JohnMcHugh commented 10 years ago

cork_ipv6_to_raw_string() is incomplete in its handling of IPv6 addresses that contain IPv4 addresses as their low order 32 bits. The RFCs that I have found address a total of 5 cases, the first 2 of which are covered by the existing code:

  1. Prefix of ::/96 IPv4-compatible (RFC 1933)
  2. Prefix of ::ffff:0:0/96 IPv4-mapped (RFC 2765)
  3. Prefix of ::ffff:0:0:0/96 IPv4-translated (RFC 2765)
  4. Prefix of 64:ff9b::\96 IPv4-embeded (RFC 6052) 5: Automatic tunneling per RFC 5214. This starts with an arbitrary 64 bit routing prefix followed by :X:00:5efe: and the IPv4 address, where X has the hex representation of

    a. 0 indicating a local, individual IPv4 address b. 100 indicating a local, group IPv4 address c. 200 indicating a global, individual IPv4 address d. 300 indicating a global, group IPv4 address

The code should be extended to cover the additional forms. It may be useful to make the presentation of the IPv4 address in dotted form optional given the advice of RFC 5952 which covers the representation of IPv6 addresses as text.

Addresses such as IPv4-Mapped IPv6 addresses, ISATAP [RFC5214], and IPv4-translatable addresses [ADDR-FORMAT] have IPv4 addresses embedded in the low-order 32 bits of the address. These addresses have a special representation that may mix hexadecimal and dot decimal notations. The decimal notation may be used only for the last 32 bits of the address. For these addresses, mixed notation is RECOMMENDED if the following condition is met: the address can be distinguished as having IPv4 addresses embedded in the lower 32 bits solely from the address field through the use of a well-known prefix. Such prefixes are defined in [RFC4291] and [RFC2765] at the time of this writing. If it is known by some external method that a given prefix is used to embed IPv4, it MAY be represented as mixed notation. Tools that provide options to specify prefixes that are (or are not) to be represented as mixed notation may be useful.
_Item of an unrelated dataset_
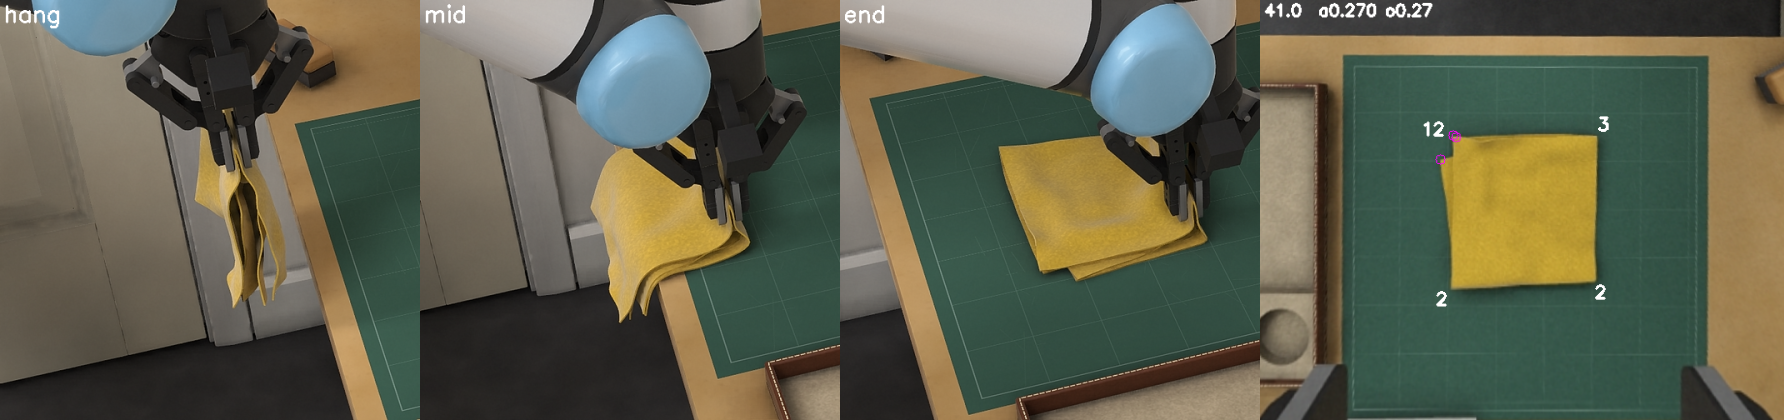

There is a trade-off here where a recommendation to achieve an exact match in a search (no dot decimals whatsoever) and a recommendation to help the readability of an address (dot decimal whenever possible) does not result in the same solution. The above recommendation is aimed at fixing the representation as much as possible while leaving the opportunity for future well-known prefixes to be represented in a human-friendly manner as tools adjust to newly assigned prefixes.

JohnMcHugh commented 10 years ago

I have found a few dark corners of the IP address space where the cork rendering of IPv6 addresses containing IPv4 addresses is wrong and two where the result is dubious.

First the dubious cases.

  1. 0:0:0:0:0:0:0:0 is a special IPv6 address, but is is also an IPv4 compatible IPv6 address under rfc 1993 Libcork renders it as ::, but successfully parses ::0.0.0.0 and it might be possible to render :: this way, as well.
  2. The same applies to 0:0:0:0:0:0:0:1 which is also special and is rendered as ::1 but could be rendered as ::0.0.0.1

There is a class of cases where libcork renders IPv6 addresses conforming to rfc 1993 incorrectly.

  1. Addresses with the prefix ::/96 are IPv4 compatible under rfc 1993 and should be rendered as ::W.X.Y.Z, however, if the W and X octets are zero, the first hextet of the IPv4 address is subsumed into the :: i.e. ::0.0.1.0 renders as ::100.

This can probably be fixed by adding an additional branch for a best.len of 7 along with the existing tests for a best.len of 6 and 5 with the ffff 6th hextet. If the dubious case of ::1 is to be resolved as a non IPv4, this will also require special handling.

As noted in the issue, the code does not handle the IPv4 translated form of RFC 2765 ::ffff:0/96, the IPv4 embedded form of RFC 6052 64:ff9b::/96, or the tunneling forms of RFC 5214.